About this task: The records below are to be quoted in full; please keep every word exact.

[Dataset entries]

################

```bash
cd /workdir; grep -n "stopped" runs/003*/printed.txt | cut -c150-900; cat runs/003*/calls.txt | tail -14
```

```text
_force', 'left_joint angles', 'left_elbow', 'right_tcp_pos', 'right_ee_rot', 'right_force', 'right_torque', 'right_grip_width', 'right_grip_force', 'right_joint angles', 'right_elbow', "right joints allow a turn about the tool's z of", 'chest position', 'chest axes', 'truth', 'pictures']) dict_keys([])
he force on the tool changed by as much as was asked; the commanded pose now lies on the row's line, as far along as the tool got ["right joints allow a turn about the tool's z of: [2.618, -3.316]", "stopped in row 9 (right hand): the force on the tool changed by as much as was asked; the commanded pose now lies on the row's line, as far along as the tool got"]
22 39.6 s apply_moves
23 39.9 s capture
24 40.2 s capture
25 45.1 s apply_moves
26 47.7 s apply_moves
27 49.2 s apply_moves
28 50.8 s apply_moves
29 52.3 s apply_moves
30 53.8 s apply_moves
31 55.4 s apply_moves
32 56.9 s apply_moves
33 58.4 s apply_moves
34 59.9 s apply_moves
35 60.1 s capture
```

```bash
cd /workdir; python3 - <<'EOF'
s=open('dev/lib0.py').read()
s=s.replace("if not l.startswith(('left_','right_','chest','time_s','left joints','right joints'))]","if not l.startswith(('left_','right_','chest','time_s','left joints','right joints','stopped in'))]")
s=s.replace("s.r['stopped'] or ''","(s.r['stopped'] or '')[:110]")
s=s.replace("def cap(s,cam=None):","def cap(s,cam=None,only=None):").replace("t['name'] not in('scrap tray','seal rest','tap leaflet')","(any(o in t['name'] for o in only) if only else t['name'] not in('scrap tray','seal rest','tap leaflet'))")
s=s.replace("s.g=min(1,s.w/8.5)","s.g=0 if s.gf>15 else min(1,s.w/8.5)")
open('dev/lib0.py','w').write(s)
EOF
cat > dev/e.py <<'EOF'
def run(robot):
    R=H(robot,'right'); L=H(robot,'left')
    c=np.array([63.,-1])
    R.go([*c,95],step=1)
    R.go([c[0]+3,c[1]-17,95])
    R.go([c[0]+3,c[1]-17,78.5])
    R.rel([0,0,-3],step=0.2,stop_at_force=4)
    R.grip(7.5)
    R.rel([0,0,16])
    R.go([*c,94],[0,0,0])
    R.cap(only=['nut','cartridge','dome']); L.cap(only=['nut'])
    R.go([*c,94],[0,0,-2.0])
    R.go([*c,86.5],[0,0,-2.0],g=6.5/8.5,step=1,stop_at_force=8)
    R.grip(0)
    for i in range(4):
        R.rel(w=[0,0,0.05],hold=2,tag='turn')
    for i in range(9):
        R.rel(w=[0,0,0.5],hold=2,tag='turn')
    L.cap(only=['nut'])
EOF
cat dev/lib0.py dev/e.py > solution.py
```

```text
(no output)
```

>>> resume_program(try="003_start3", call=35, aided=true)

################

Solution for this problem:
```bash
cd /workdir; grep -n "stopped" runs/003*/printed.txt | cut -c150-900; cat runs/003*/calls.txt | tail -14
```

```text
_force', 'left_joint angles', 'left_elbow', 'right_tcp_pos', 'right_ee_rot', 'right_force', 'right_torque', 'right_grip_width', 'right_grip_force', 'right_joint angles', 'right_elbow', "right joints allow a turn about the tool's z of", 'chest position', 'chest axes', 'truth', 'pictures']) dict_keys([])
he force on the tool changed by as much as was asked; the commanded pose now lies on the row's line, as far along as the tool got ["right joints allow a turn about the tool's z of: [2.618, -3.316]", "stopped in row 9 (right hand): the force on the tool changed by as much as was asked; the commanded pose now lies on the row's line, as far along as the tool got"]
22 39.6 s apply_moves
23 39.9 s capture
24 40.2 s capture
25 45.1 s apply_moves
26 47.7 s apply_moves
27 49.2 s apply_moves
28 50.8 s apply_moves
29 52.3 s apply_moves
30 53.8 s apply_moves
31 55.4 s apply_moves
32 56.9 s apply_moves
33 58.4 s apply_moves
34 59.9 s apply_moves
35 60.1 s capture
```

```bash
cd /workdir; python3 - <<'EOF'
s=open('dev/lib0.py').read()
s=s.replace("if not l.startswith(('left_','right_','chest','time_s','left joints','right joints'))]","if not l.startswith(('left_','right_','chest','time_s','left joints','right joints','stopped in'))]")
s=s.replace("s.r['stopped'] or ''","(s.r['stopped'] or '')[:110]")
s=s.replace("def cap(s,cam=None):","def cap(s,cam=None,only=None):").replace("t['name'] not in('scrap tray','seal rest','tap leaflet')","(any(o in t['name'] for o in only) if only else t['name'] not in('scrap tray','seal rest','tap leaflet'))")
s=s.replace("s.g=min(1,s.w/8.5)","s.g=0 if s.gf>15 else min(1,s.w/8.5)")
open('dev/lib0.py','w').write(s)
EOF
cat > dev/e.py <<'EOF'
def run(robot):
    R=H(robot,'right'); L=H(robot,'left')
    c=np.array([63.,-1])
    R.go([*c,95],step=1)
    R.go([c[0]+3,c[1]-17,95])
    R.go([c[0]+3,c[1]-17,78.5])
    R.rel([0,0,-3],step=0.2,stop_at_force=4)
    R.grip(7.5)
    R.rel([0,0,16])
    R.go([*c,94],[0,0,0])
    R.cap(only=['nut','cartridge','dome']); L.cap(only=['nut'])
    R.go([*c,94],[0,0,-2.0])
    R.go([*c,86.5],[0,0,-2.0],g=6.5/8.5,step=1,stop_at_force=8)
    R.grip(0)
    for i in range(4):
        R.rel(w=[0,0,0.05],hold=2,tag='turn')
    for i in range(9):
        R.rel(w=[0,0,0.5],hold=2,tag='turn')
    L.cap(only=['nut'])
EOF
cat dev/lib0.py dev/e.py > solution.py
```

```text
(no output)
```

>>> resume_program(try="003_start3", call=35, aided=true)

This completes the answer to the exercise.